Gallaecimonas

Scientific classification
- Domain: Bacteria
- Kingdom: Pseudomonadati
- Phylum: Pseudomonadota
- Class: Gammaproteobacteria
- Order: Enterobacterales
- Family: Gallaecimonadaceae Chuvochina et al. 2024
- Genus: Gallaecimonas Rodríguez-Blanco et al. 2010
- Species: Gallaecimonas pentaromativorans Gallaecimonas xiamenensis

= Gallaecimonas =

Genus of bacteria

Gallaecimonas is a genus of bacteria that was first described in 2010 with the isolation of Gallaecimonas pentaromativorans by Rodríguez Blanco et al. from intertidal sediments of the ria of Corcubión (Galicia, Spain). It is a Gram-negative, rod-shaped, halotolerant bacterium in the class Gammaproteobacteria. It can degrade high molecular mass polycyclic aromatic hydrocarbons of 4 and 5 rings. The 16S rRNA gene sequences of the type strain CEE_131(T) proved to be distantly related to those of Rheinheimera and Serratia. Its G+C content was 41.7 mol%. Gallaecimonas pentaromativorans strain 10A that was isolated from a Pacific oyster during a mass mortality event in British Columbia (BC), Canada. It has a circular genome of 4,322,156 bp with 3,928 protein-coding sequences, including pathways putatively involved in degradation of xenobiotic compounds including polycyclic aromatic hydrocarbons. Mining of publicly available databases demonstrated that members of the genus are globally widespread in freshwater and marine environments.

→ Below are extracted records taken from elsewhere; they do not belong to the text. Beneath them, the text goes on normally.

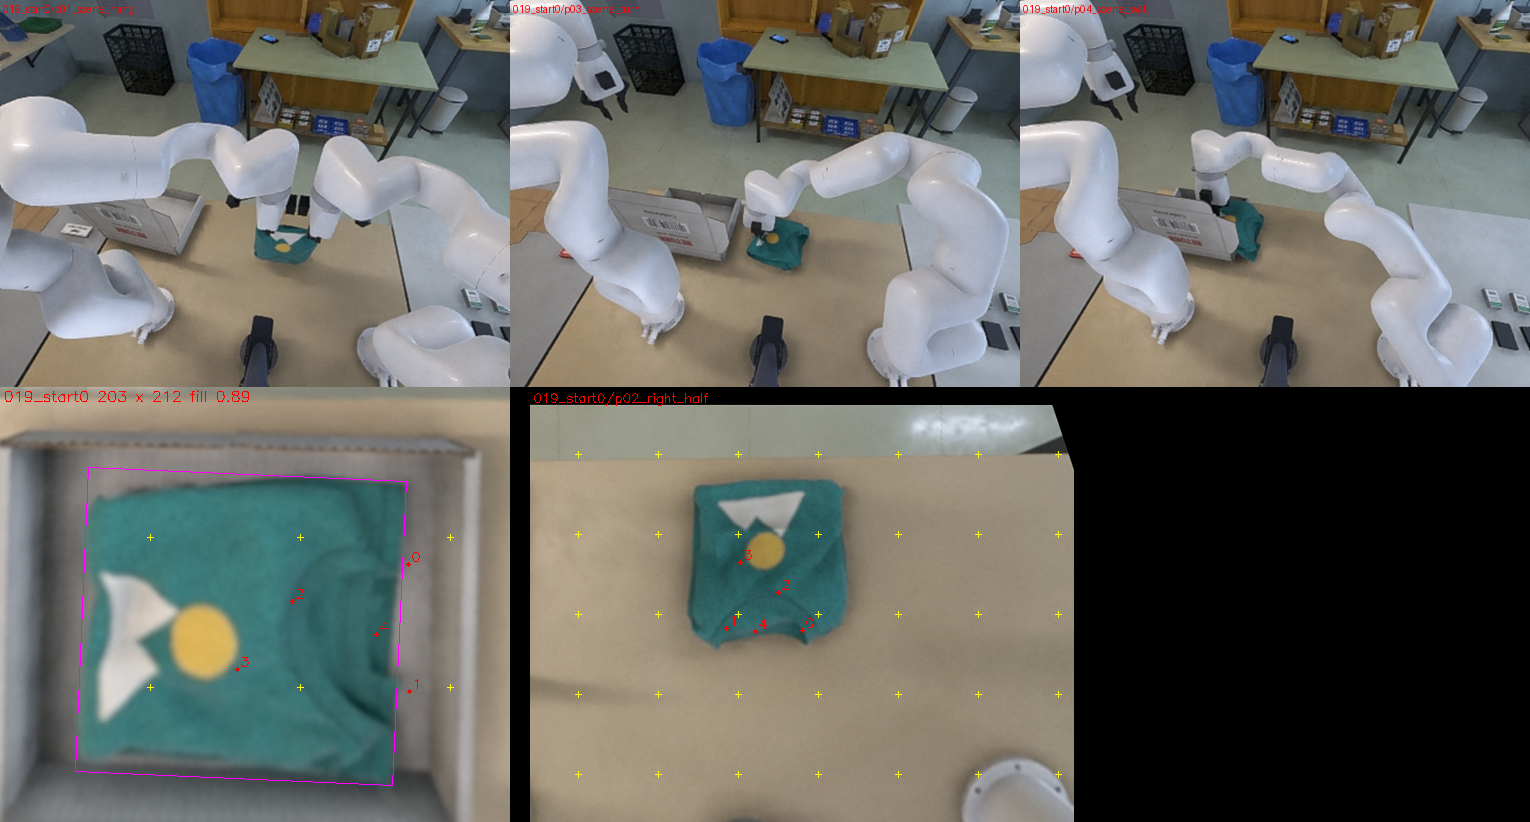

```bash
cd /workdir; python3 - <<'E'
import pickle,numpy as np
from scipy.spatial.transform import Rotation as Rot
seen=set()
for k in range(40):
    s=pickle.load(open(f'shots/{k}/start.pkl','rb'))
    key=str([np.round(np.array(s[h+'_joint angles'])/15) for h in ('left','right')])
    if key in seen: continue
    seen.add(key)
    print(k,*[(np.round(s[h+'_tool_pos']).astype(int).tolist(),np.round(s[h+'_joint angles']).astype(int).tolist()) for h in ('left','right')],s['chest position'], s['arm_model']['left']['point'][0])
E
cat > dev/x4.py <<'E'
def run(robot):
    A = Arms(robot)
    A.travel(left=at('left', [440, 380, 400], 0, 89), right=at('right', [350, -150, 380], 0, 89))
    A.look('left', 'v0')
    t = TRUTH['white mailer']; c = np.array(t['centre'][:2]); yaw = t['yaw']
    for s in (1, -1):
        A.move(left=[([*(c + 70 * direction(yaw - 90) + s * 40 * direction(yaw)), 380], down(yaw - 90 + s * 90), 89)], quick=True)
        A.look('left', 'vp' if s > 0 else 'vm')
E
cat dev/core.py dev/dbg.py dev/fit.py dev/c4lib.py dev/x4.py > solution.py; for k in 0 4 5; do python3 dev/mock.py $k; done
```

This bacterial ability to degrade high mass polycyclic aromatic compounds is interesting because these compounds are common pollutants spilled in the environment by human activities and tend to accumulate and persist adsorbed to the organic fraction of sediments. Many of those containing 4 to 6 rings are mutagenic, cancerogenic or teratogenic.

The genus name comes from the ancient Latin name of Galicia, Gallaecia, and monas, "monad", and the term pentaromativorans (pent + aromati + vorans) refers to "degrading/devouring aromatic compounds with five rings".

In 2012, Jianning Wang et al. isolated the species Gallaecimonas xiamenensis from a crude oil degrading consortium of microorganisms found in Xiamen island (China). Phylogenetic analysis based on 16S rRNA gene sequences of the strain 3C-1-T indicated it was a member of Gallaecimonas. It is a Gram-negative, rod-shaped, motile bacterium incapable of nitrate reduction, with a G+C content of 61.3 mol%.